AFTER FAT NIXON’s bizarre 90-minute, nonstop rant on Tuesday night – masquerading as the American presidential debate – I considered phoning my one American-Trini Trump-supporter friend to ask whether he had finally been persuaded to abandon the fat, racist, misogynist and now fascist imbecile.
But, remembering our last exchange, after Fat Himmler (aka US AG Barr) had teargassed peaceful Americans in Washington so Fat Nixon could hold a bible upside down, I thought it might be healthier to imagine the call:
BC: You watched the madness?
Trini Trumpist: Yeah, boi! We can’t put that dotish clown in the White House, for him to bring his sick, corrupt family!
BC [happily]: So you FINALLY realise he’s an idiot and a thief!
TT: I know that long-time!
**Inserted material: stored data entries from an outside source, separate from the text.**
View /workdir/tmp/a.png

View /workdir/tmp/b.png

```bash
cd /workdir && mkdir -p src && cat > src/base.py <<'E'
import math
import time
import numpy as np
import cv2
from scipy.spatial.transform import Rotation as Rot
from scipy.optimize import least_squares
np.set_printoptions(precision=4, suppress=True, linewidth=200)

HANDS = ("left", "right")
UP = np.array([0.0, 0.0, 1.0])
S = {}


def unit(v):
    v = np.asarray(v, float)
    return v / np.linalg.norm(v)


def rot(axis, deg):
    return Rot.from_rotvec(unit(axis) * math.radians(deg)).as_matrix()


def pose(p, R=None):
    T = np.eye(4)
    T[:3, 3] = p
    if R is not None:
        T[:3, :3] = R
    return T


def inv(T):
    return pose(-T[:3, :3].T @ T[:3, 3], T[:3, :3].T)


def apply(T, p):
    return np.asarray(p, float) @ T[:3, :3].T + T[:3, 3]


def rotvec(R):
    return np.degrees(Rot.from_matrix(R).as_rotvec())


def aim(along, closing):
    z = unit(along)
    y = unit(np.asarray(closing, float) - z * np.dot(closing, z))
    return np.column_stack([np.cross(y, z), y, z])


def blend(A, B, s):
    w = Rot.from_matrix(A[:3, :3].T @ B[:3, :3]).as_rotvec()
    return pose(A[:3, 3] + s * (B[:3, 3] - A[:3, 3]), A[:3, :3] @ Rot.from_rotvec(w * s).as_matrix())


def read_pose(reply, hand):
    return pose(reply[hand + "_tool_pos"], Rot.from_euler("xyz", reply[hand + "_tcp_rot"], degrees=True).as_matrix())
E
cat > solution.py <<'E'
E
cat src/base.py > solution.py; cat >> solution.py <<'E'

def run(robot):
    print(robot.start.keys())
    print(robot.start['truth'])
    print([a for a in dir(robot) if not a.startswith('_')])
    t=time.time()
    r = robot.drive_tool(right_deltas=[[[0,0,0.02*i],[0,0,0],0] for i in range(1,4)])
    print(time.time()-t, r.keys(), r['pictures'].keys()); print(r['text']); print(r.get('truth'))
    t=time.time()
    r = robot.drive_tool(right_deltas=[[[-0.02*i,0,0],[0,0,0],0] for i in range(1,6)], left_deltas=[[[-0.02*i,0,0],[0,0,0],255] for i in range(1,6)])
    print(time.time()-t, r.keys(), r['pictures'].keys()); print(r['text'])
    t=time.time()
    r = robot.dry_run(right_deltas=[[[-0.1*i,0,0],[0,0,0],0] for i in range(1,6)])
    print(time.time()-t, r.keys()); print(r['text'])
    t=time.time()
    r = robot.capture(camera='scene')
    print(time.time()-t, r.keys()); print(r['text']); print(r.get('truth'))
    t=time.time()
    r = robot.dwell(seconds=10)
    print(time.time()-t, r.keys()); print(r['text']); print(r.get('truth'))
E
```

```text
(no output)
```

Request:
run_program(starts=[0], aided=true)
You wait ’til the Senate bus’ the Burisma mark!
BC: Oh. Now I see.
TT: It was like a WWF match! His Majesty put some licks on Biden crackhead son, too! Wha’ Hunter Biden know ‘bout oil for $5m a month?
BC: But Ivanka Trump used her official US Government position to get business advantages for herself in China!
TT: That woman sweet! Man I would like to, let we say, “date” her!
BC: Your hero wants to “date” her too. His own daughter. How can you stomach that?
TT[fuming]: What a nasty, disrespectful thing to say!
BC: But is Trump who said, if she wasn’t his daughter, he would date her – a teenager at the time! AND he said that the thing they most had in common was sex!
BC: But there are videos of him saying he could grab women by the…
TT [interrupting]: Nancy Pelosi doctor that video!
BC: …and people should drink bleach to fight covid19…
TT [interrupting]: A man like you should recognise satire!
BC: …and the Proud White Boys should stand by to help him steal the election when he loses…
TT [interrupting]: He said stand BY the side and let the police do their work! Don’t twist his meaning! And he will win, once we dump the illegal mail-in ballots!
BC: Chris Wallace asked him to tell his supporters to stay calm during the election and he replied he was going to urge them to go into polling stations to prevent fraud…
TT [interrupting]: He have to do that! Democrats mailing 375 million ballots to their supporters, people voting 100 times each.
BC: The closest they’ve come to voter fraud was when TRUMP, on live television, encouraged his voters to try to vote twice.
TT: We have to test the system because it corrupt!
BC: You’re denying the evidence of your own eyes and ears and repeating the leader’s mantra blindly: lock her up, law-and-order, four legs good…
TT: You want police getting shot in squad cars?
BC: It’s not an either/or. You can see Trump is a fascist plotting dictatorship and still see you can’t “defund the police”.
TT: The Leader will lead us to build the white city on the hill, and Mexicans will pay for it! ALL lives matter!
BC[leaning back sharply]: Wait, you remember you are Indian? You know that, to Trump, you’re just another disposable African-American with good hair products? You know you paid more tax than him?
TT: You only repeating Democrat talking points!
BC: But they’re facts!
TT: Lady Kellyanne said we have alternative facts.
BC[after long pause]: You remember in CIC we were both in a breakaway religious sect and my mother had to come and pull me out of the ashram? It now hit me: you can’t see reason, you deny the evidence, you parrot lies unquestioningly… You are in a cult!
TT: I am proud to be one small part of a magnificent patriotic movement that is going to make America great again! Where we go one, we go all!
BC: You know the worst part? You’re not even in a cult of personality. You’re in cult of no firetrucking personality! Why would you turn yourself into such a fool for a nothing like him? A filthy rich, selfish, empty-headed bully! At CIC, he would have been the rich man’s son who boasted about his money to boys who didn’t have socks on!
TT [after short pause]: Boy, BC, you really drank the leftist koolaid!
[BC stares into space, then hangs up; TT rattles on alone, speaking in political tongues.]